Sen. Curt Bramble, R-Provo, said he has four different lives — his public life as a part-time legislator, his private life, his professional life as an accountant and his ecclesiastical life as a church leader — and only records from the first should be available.
Other members of the group, however, said any communication on a device paid for by the public should be open to disclosure, while personal conversations should remain on a separate, personal device. They said there are already privacy protections in GRAMA.
"This is the work you've chosen," radio host and blogger Jason Williams told the legislators, arguing that the records law should not be whatever makes them feel comfortable.

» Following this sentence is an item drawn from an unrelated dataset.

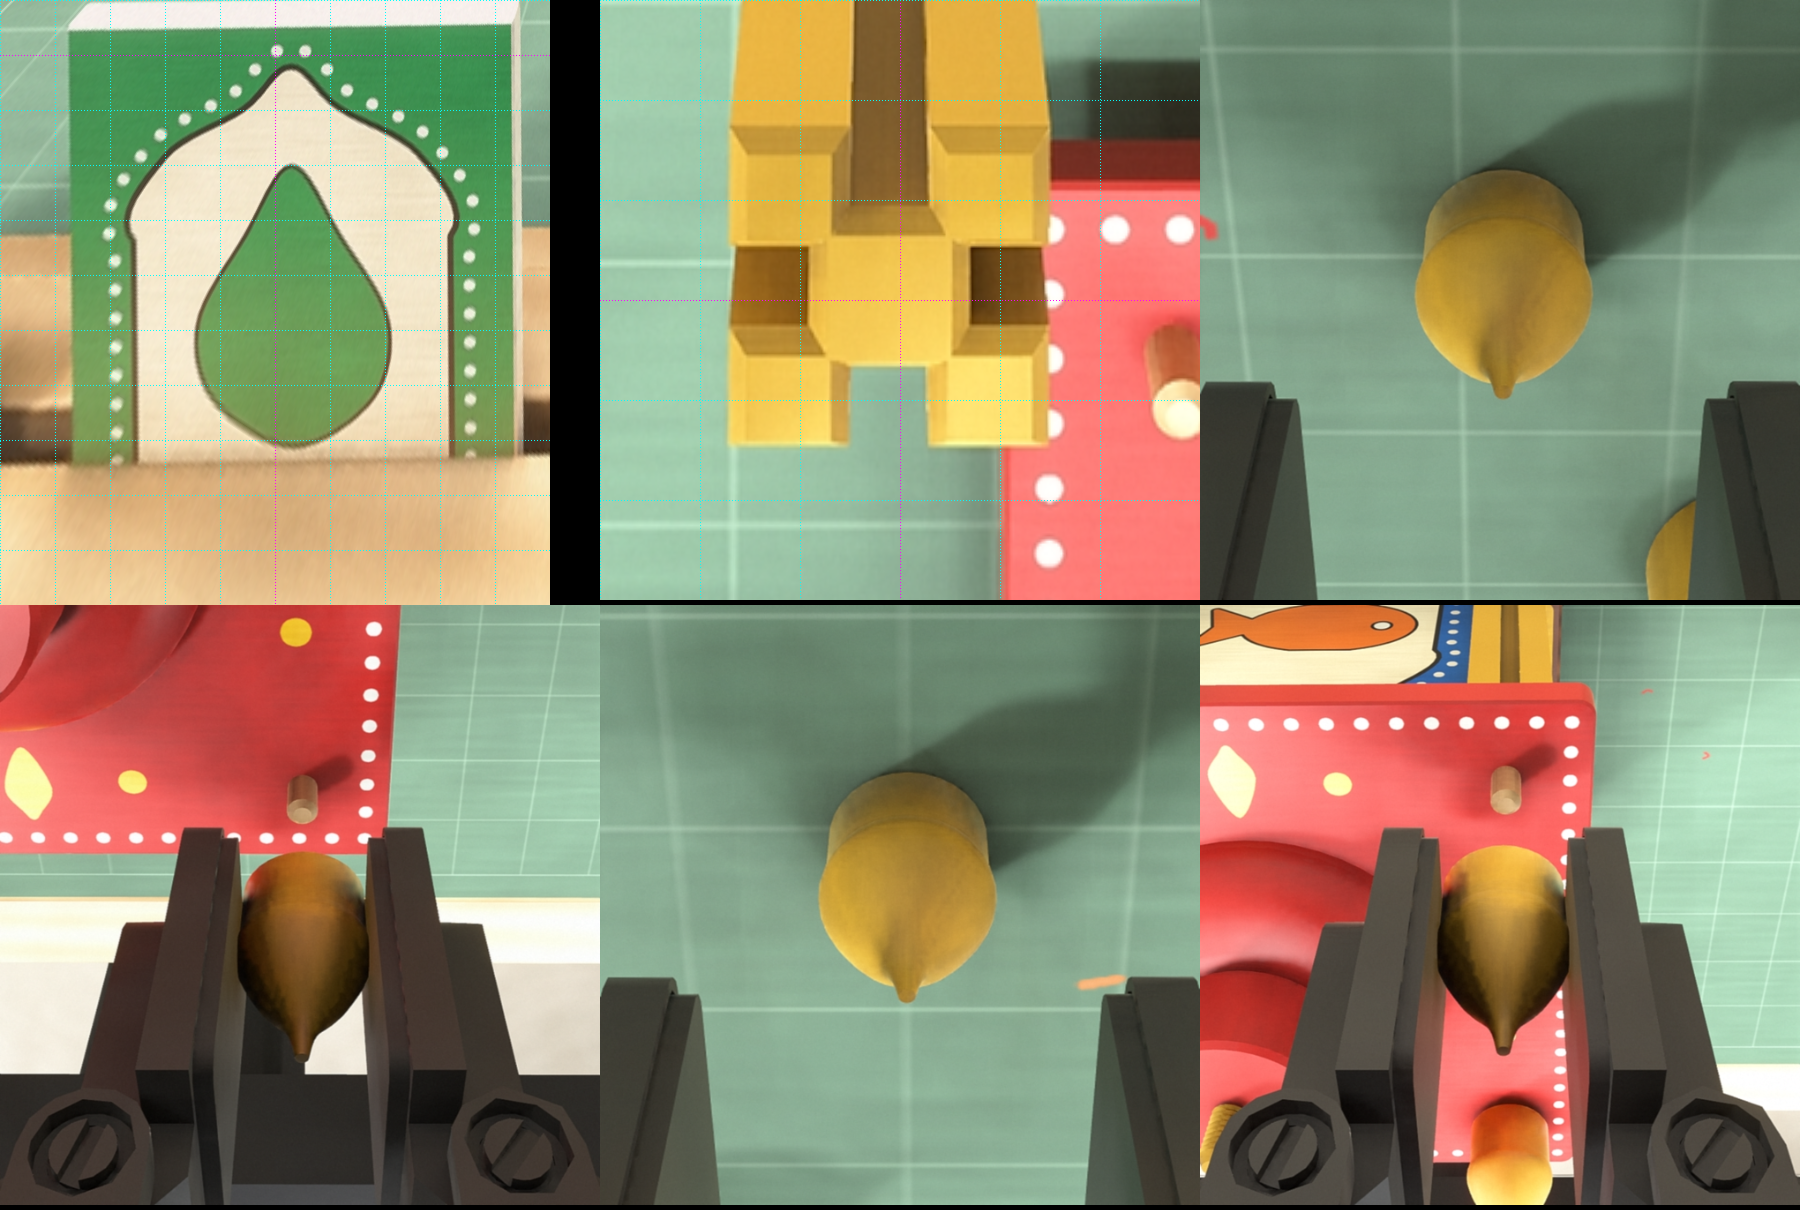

The group's discussions are sure to delve into fine legal distinctions. In Wednesday's meeting, lawyers for the Legislature and the attorney general could not even agree on what the current law says about whether personal notes legislators write to themselves while considering policy are considered public records.
Another focus will be two Utah Supreme Court cases decided in 2008 that granted access to records: one involving a report sought by the Deseret News on alleged sexual harassment by Salt Lake County employees, and another about maps sought by the Southern Utah Wilderness Alliance in a dispute over rural roads.
Lawmakers have said they included a provision in HB477 to strip "intent language" favoring openness from GRAMA in an effort to prevent courts from deciding what should be public.
The group may split up in future sessions to consider each bundle of issues separately. It will ultimately make recommendations to a legislative interim committee, which will draft a new bill in time for another special session in June.